In a "model" for prediction, the model can be "made" at any time(not necessarily prior to the events it is used to predict).
In this case with CU, there are certain parameters they use to say if X, Y and Z are present and A, B and C are not present, then the outcome of the race favors the incumbent. If X, Y and Z are not present and A, B and C are present then the election favors the opposition to the incumbent.
They then can "Look Back" with their model and apply these parameters to each election and "ask" the question whether the model was accurate in predicting the outcome of that given election when their "predictors" were applied.
Having done that, they can then say their model was accurate or not accurate for a given historical election. This is what they meant by.. "not wrong since 1980" , even though their model was created many years later.
As an addendum...just because the "model" was 100% accurate since 1980, doesn't mean it will be correct for the next 8 elections.
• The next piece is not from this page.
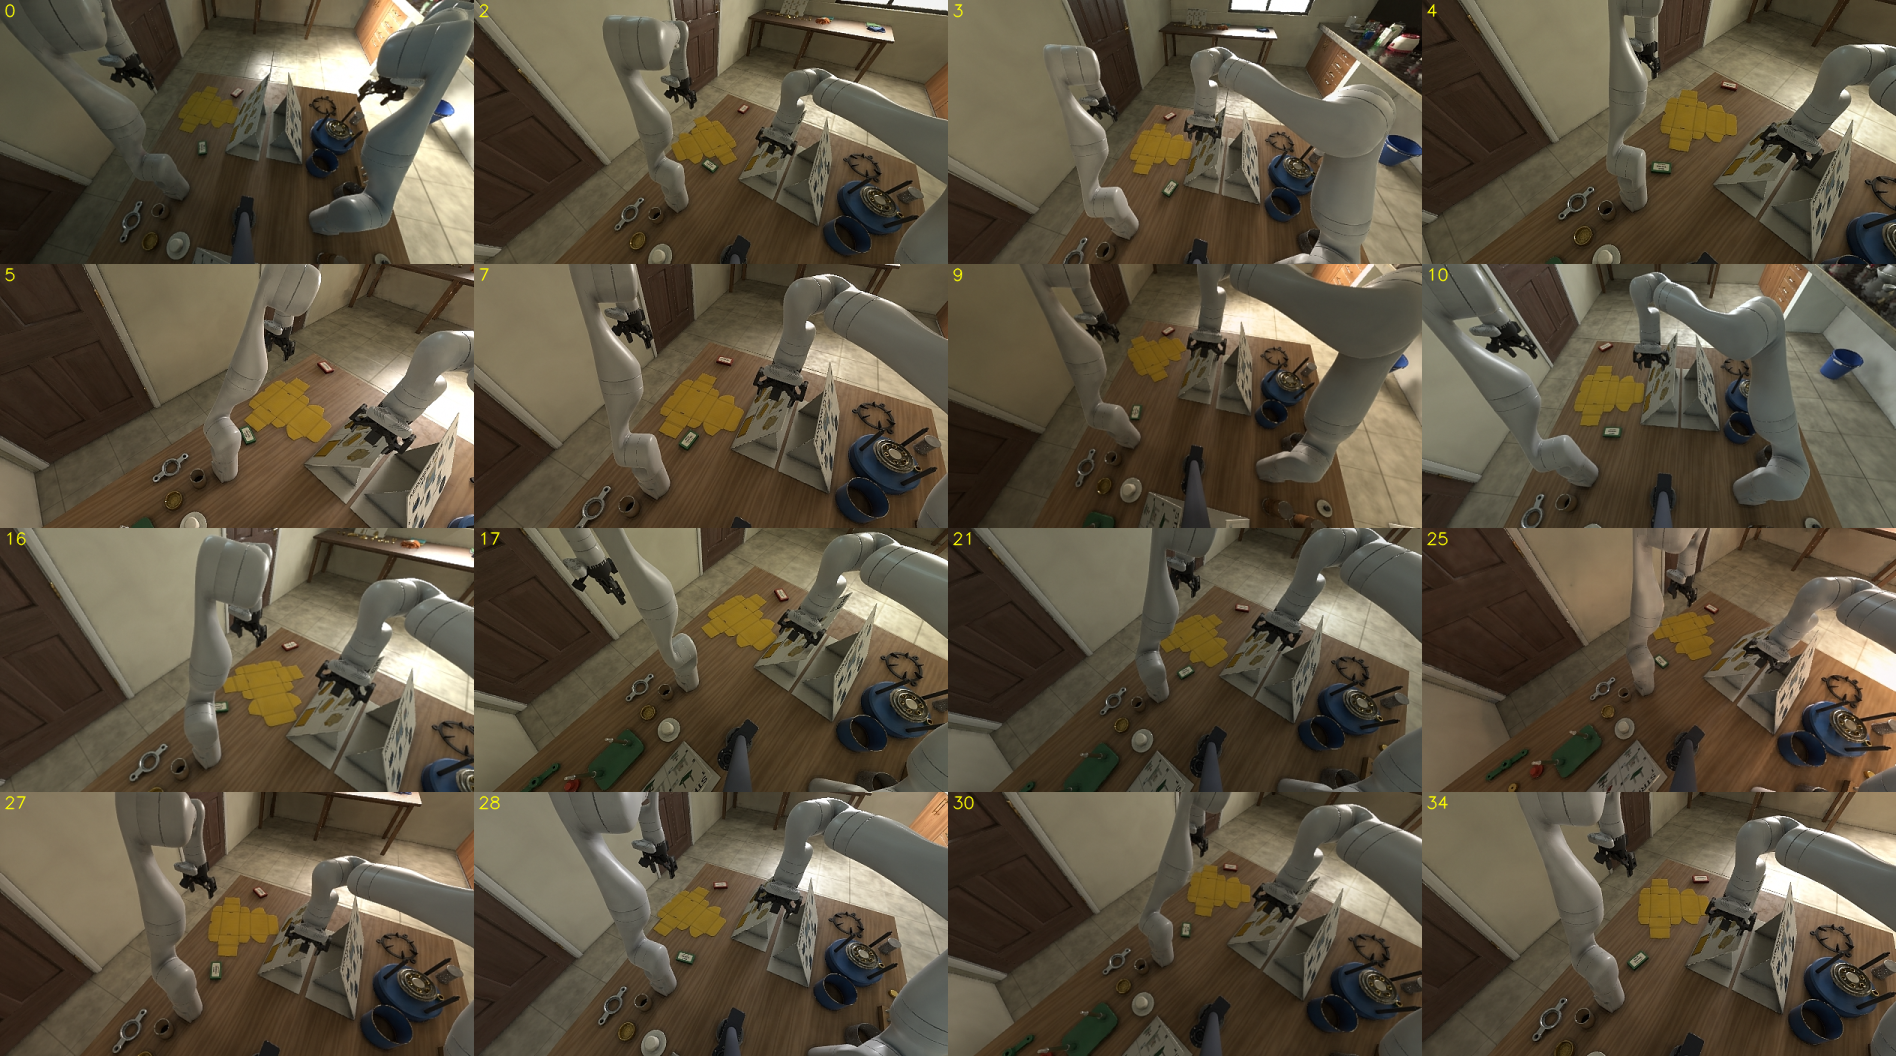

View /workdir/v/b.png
This is all based on odds or game theory and it lays the odds heavily in their favor with the 8 consecutive correct predictive history.
This is the same "modeling" myself and others do to look back at the historical record on EX runs. Even though the "model" is correct 80-90% of the time, and in some cases 100% of the time over the last 8 Q runs. I have lost early this year on EVEP as it failed to run in May(the only Q in the last 15Q's it hasn't run).
So I got frustrated because I lost money in May and did not play it during these last two Q's when it ran up 4 dollars to the Aug EX and 3 dollars to this last Friday for its EX tomorrow(Go figure). You have to stay in the game with your model, otherwise you skew results helter/skelter when you have an efficient prediction model.
If someone would take my bet I would bet heavily for CU's candidate using their model(if you'd give me 1/1 odds) ,with its history. Problem is, the bookies would lay down steep odds against my bet if they were inclined to believe CU's model. 1/8 odds means my $10,000 dollar bet would give me $1,250 profit, for a win...and a $10,000 loss if I lose..I don't know if I trust the CU model that much....;-)
Hey Doc. I get all that (probably even more clearly now than before your great explanation), but, in a way, I think it helps make my point. Isn't it similar, as you said, to what you are doing with divy runs in that you look at historic conditions, find a set, or two, that happen in a quarter when a good divy run had occurred and look for these conditions in other quarters, too. If they are found many (most) times, we would start to think there was a correlation between the conditions and a divy run.
If I teach my model that when x is true, y results, and then input data x from a prior election, of course its gonna return y, because that's what I told it to do. Testing this model against the same data points that were used to construct it only tests that the model is built the way I wanted it to be built, not that the data is actually causal to the result.
Admittedly, the more historical events that match the thesis and the fewer that don't, the more likely one is to "expect" an accurate prediction for some future event. The CU model has been built on 8 presidential election results, three of those had no incumbent, and, I think, only two instances of an incumbent loosing. That seems like pretty small sample to be risking $10k on, no matter the odds.
Interesting topic, but I wonder how much each person's passion for tomorrow's outcome influences their willingness to latch onto this prediction. Such is the case in almost all influence peddling...when you are "preaching to the choir", you don't really have to make sense.